Após colocá-lo novamente no berço lembro que preciso limpar a casa. Hoje é sexta-feira e, uau, eu me esqueci completamente, faz 1 semana que eu não limpo a casa! Estou exausta! Olho no relógio, são 18:00h, acabei de colocar o bebê pra dormir e percebo que não fiz a janta de meu marido, nem tenho vontade alguma em fazer nada. Penso em tudo isso sentada na poltrona em que acabei de amamentar meu filho. Ele está ali olhando pra mim em meus braços enquanto a minha mente voa para minhas tantas outras obrigações. Penso em tudo, e não faço nada. E ali, permaneço. Quero chorar, mas novamente engulo meu choro em mais um copo d’água. 

Meu marido chega. Escuto o bater de portas. Não consegui sair daquela poltrona.  Meu filho está dormindo em meus braços. Ele se ajoelha diante de mim, percebe o quanto a maternidade tem me afetado, e me diz que irá fazer o jantar, que eu não preciso me preocupar e que posso dormir. Dormir? Eu nem sei mais o que é isso.  Aquela palavra soa como poesia para os meus ouvidos. Há dias também que sequer olho-me no espelho. Nem sei mais aonde foi parar aquela mulher que eu conhecia. Só tenho olhos para o meu filho, e para aquela casa que me parece cada vez maior...

Então, a maternidade é isso? Ao pensar nisso, sinto-me culpada. Eu amo meu filho, mas estou exausta. Quando ouvi de meu marido que ele faria o jantar, percebi o quanto aquelas palavras aliviaram-me subitamente. Antes de ir para a cama, observei meu filho, com muito receio, mas ciente da necessidade que meu corpo implorava a mim, atendi meu desejo pela primeira vez em 15 dias: descansei.

De madrugada novamente o escuto chorar. Acordo assustada e novamente lá estou eu ninando-o em meus braços. Digo baixinho o quanto eu o amo e o quanto eu preciso dormir, o quanto eu preciso descansar, e o quanto estou me sentindo sozinha, mesmo estando rodeada de visitas quase que a toda hora.  Então choro com ele em meus braços. Choro tudo o que não chorei nesses 15 dias em que só ele chorou. Choro pelas minhas noites de sono mal dormidas, choro pela falta de cumplicidade de meu marido muitas vezes, choro por não ter recebido apoio e ajuda no momento em que mais preciso de minha família e amigos. Choro pela casa suja e pelos jantares que eu não fiz. Choro pela mulher desconhecida em que me tornei. Choro pelo medo de ser uma péssima mãe e choro por agora me permitir sentir tanto cansaço. 
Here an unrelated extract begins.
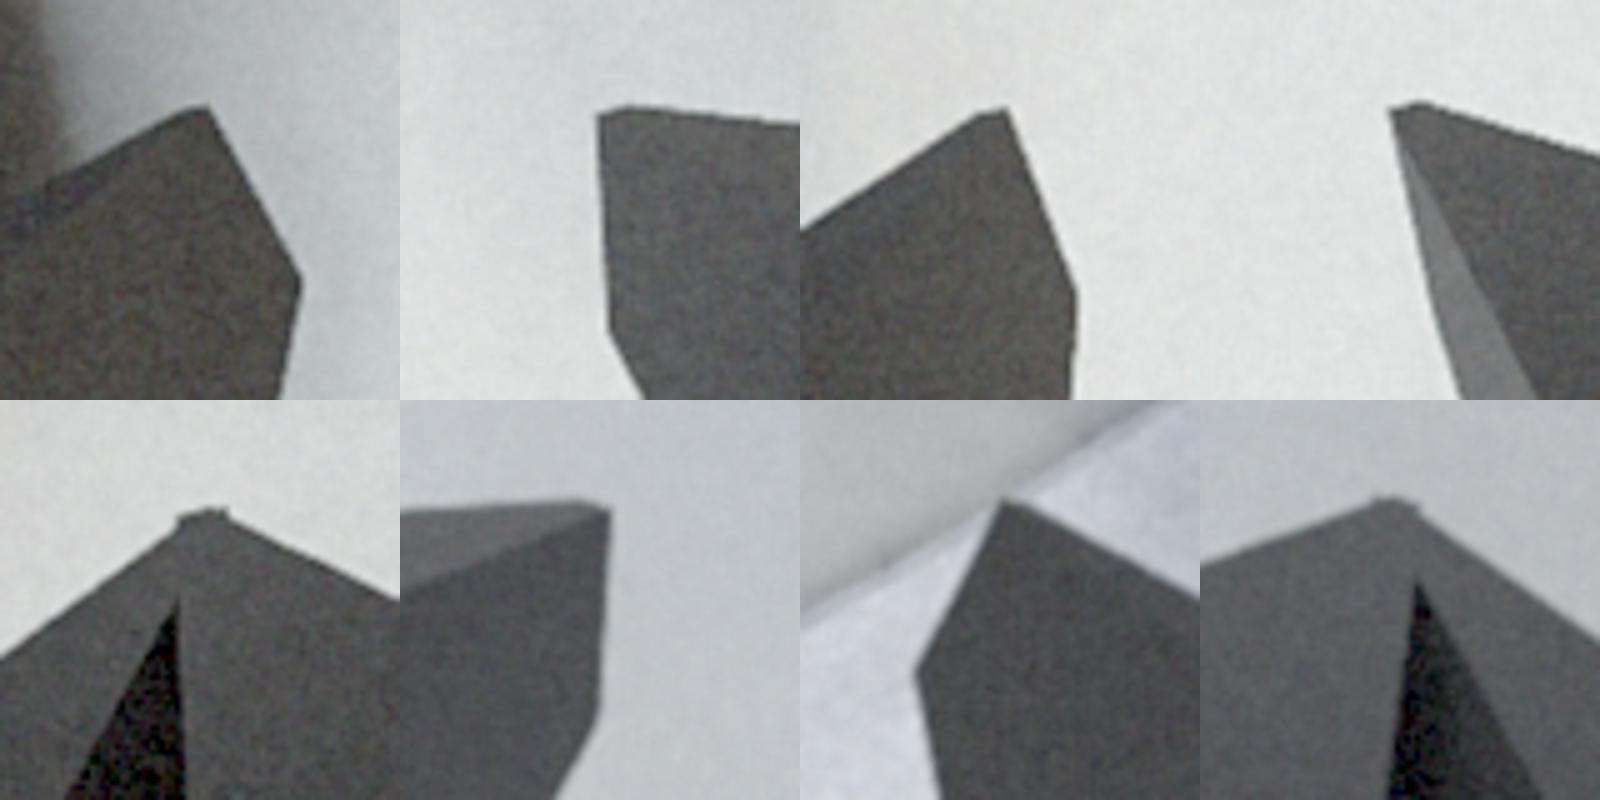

Após esse momento de lágrimas que escorriam torrencialmente de meu rosto, acalmo-me e coloco-o no berço. Estou estranhamente sentindo-me melhor. Antes de voltar a dormir, vou até a cozinha e penso no que acabou de acontecer. Compreendo que aquelas lágrimas vieram porque meu corpo sucumbiu ao peso que o puerpério me impôs. Meu filho estava chorando por mim. Ele estava chorando tudo aquilo que eu não chorei, que eu calei. Eu reconheci que precisava de apoio, então, eu pedi e, pela segunda vez em 15 dias, atendi mais um desejo meu.

E foi assim que pude finalmente apreciar o que é me tornar mãe. Muito longe de qualquer idealização que eu tinha, aprendi a verbalizar tudo o que estava sentindo. Tenho me sentido mais confiante, tenho atendido meus próprios desejos e olhado com uma atenção muito maior e melhor para o meu bebê, porque compreendi o mais importante: foi só quando eu olhei pra mim e cuidei de mim, que pude amar e cuidar muito melhor do meu filho.